Wurlitzer aurait pu traîner Jarmusch au tribunal, il ne l’a pas fait. Beatnik pur jus au CV plutôt impressionnant, il a dit se ficher de la considération et de l’argent que le film aurait pu lui apporter. En 2008, il s’avouait même plutôt satisfait d’avoir finalement pu transformer les différentes versions du scénario en roman laissant sur le côté « tout ce qui avait été essentiellement contaminé » par Jarmusch et les années de travail dans les limbes hollywoodiennes. S’expliquant sur le blog de Chuck Palahniuk en 2009, Wurlitzer ajoutait encore que grâce au « pillage de son script », il avait pu aller beaucoup plus loin dans le livre, y développant des idées auparavant laissées de côté et des thèmes qu’il n’avait jusque-là pas abordés. Je confirme: Zebulon, le livre, est bien plus proche des délires « acid western » de Jodorowsky et du terrifiant Méridien de sang de Cormac McCarthy que du finalement plutôt gentillet bien que sanglant Dead Man.

Il est sinon intéressant de pointer que depuis Dead Man, Jim Jarmusch est assez régulièrement accusé de piquer des idées sans les créditer. En 2006, le cinéaste new-yorkais était ainsi poursuivi par un scénariste du nom de Reed Martin lui reprochant de lui avoir pompé un script du nom de Two Weeks Off, qu’il aurait transformé en Broken Flowers, l’un de ses films les plus rentables.
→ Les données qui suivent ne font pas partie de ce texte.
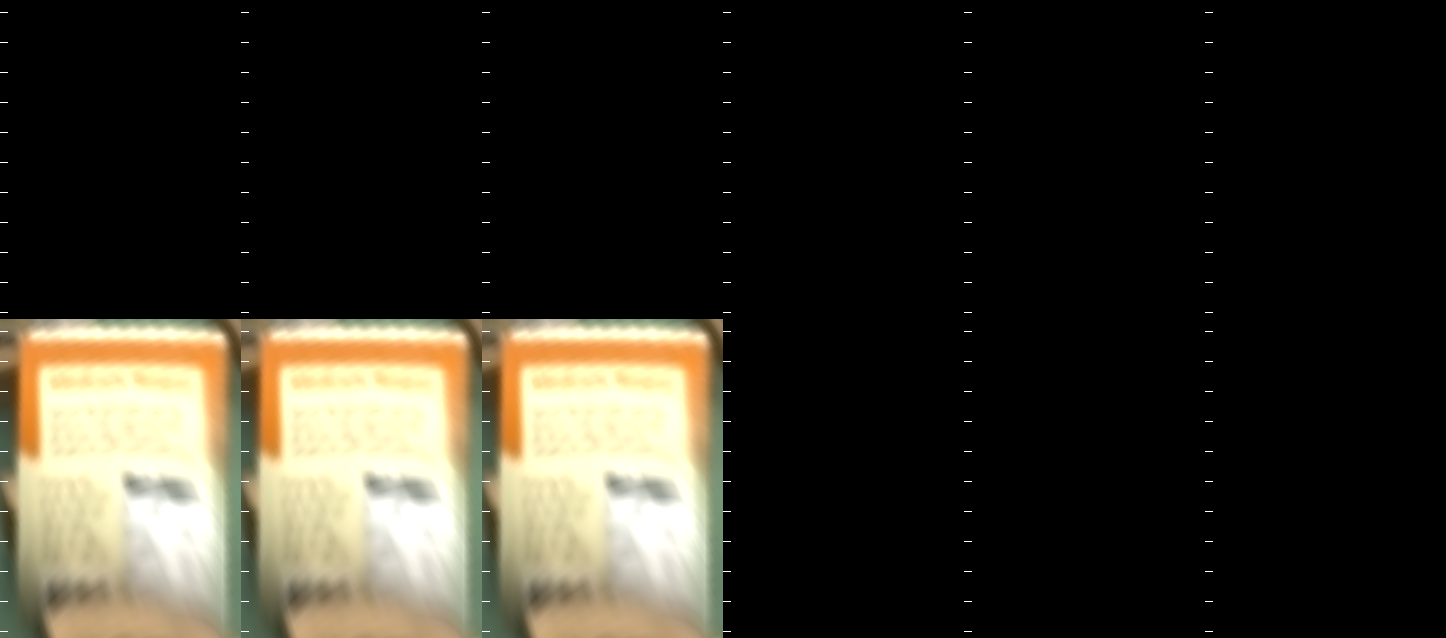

Le scénariste insista notamment sur un point précis: son personnage principal, tout comme Bill Murray dans le film, parlait vraiment beaucoup à son chat. Jim Jarmusch avait répondu n’avoir non seulement jamais lu le scénario de Reed Martin mais aussi que des personnages qui parlent à leur chat, ce n’est pas forcément original, donc attribuable à l’un ou l’autre. Elliot Gould le fait notamment dans The Long Goodbye et Art Carney plus abondamment encore dans Harry & Tonto, deux classiques des seventies. Il s’agirait donc éventuellement d’hommages et de clins d’oeil plus que de pompage et c’est bien là le noeud de l’idée défendue. La thèse de Jarmusch est simple: Dead Man serait en somme à Zebulon ce que Oasis est à John Lennon ou, pour rester dans un univers proche du cinéaste, l’équivalent d’une chanson de blues ressemblant à une autre chanson de blues; basée sur les mêmes accords, explorant les mêmes thèmes mais toutefois différente.

Je ne suce pas cette supposition de mon pouce. En 2013, dans le magazine Movie Maker, Jim Jarmusch exposait ses cinq règles de vie créative et l’une d’elle, la cinquième, était pour le coup assez parlante: « Rien n’est original. Volez partout les choses qui font résonner votre inspiration ou alimentent votre imagination. Dévorez des vieux films, des films nouveaux, de la musique, des livres, de la peinture, des photographies, des poèmes, des rêves, des conversations entendues au hasard, de l’architecture, des ponts, de la signalétique routière, des arbres, des nuages, des corps aqueux, de la lumière et de l’ombre. Ne sélectionnez que des choses à voler qui parlent directement à votre âme. Si vous faites cela, votre travail (et votre vol) seront authentiques. L’authenticité est inestimable, l’originalité est non-existante. Et ne vous préoccupez pas d’occulter votre vol – célébrez-le même si vous le sentez. Dans tous les cas, il faut toujours se souvenir de ce que disait Jean-Luc Godard: « ce n’est pas d’où vous prenez les choses qui compte, c’est où elles vous emmènent ». »

Certains diront que c’est une façon bien fanfaronne de balayer des accusations de vol qualifié, surtout que dans le cas de Zebulon, on parle bien d’un script qui était en fait au départ drôlement original. Force est toutefois de constater que Jim Jarmusch s’inscrit dans une certaine modernité en ne voyant pas trop de problèmes à piquer à gauche et à droite de quoi fabriquer sa propre tambouille. De DJ Shadow à Tarantino, de Blurred Lines à The Force Awakens, de James Brown samplé par 80% du hip-hop à Michel Houellebecq recopiant des pages Wikipédia dans un roman, le petit recyclage pépouze et le bon petit chourravage sont partout, de nos jours. C’est même carrément la base de la culture mainstream et plus personne ne s’en offusque. Même pas moi, en fait, vu que tout génial et lésé Rudolph Wurlitzer peut-il être et moi le reconnaître, ça ne m’empêchera pas de continuer à apprécier Jarmusch, du moins sur les films où il ne frime pas trop et raconte vraiment quelque chose. En revanche, on est d’accord, ça ne pinaille pas: « authenticité » est assurément le mot le plus galvaudé du siècle.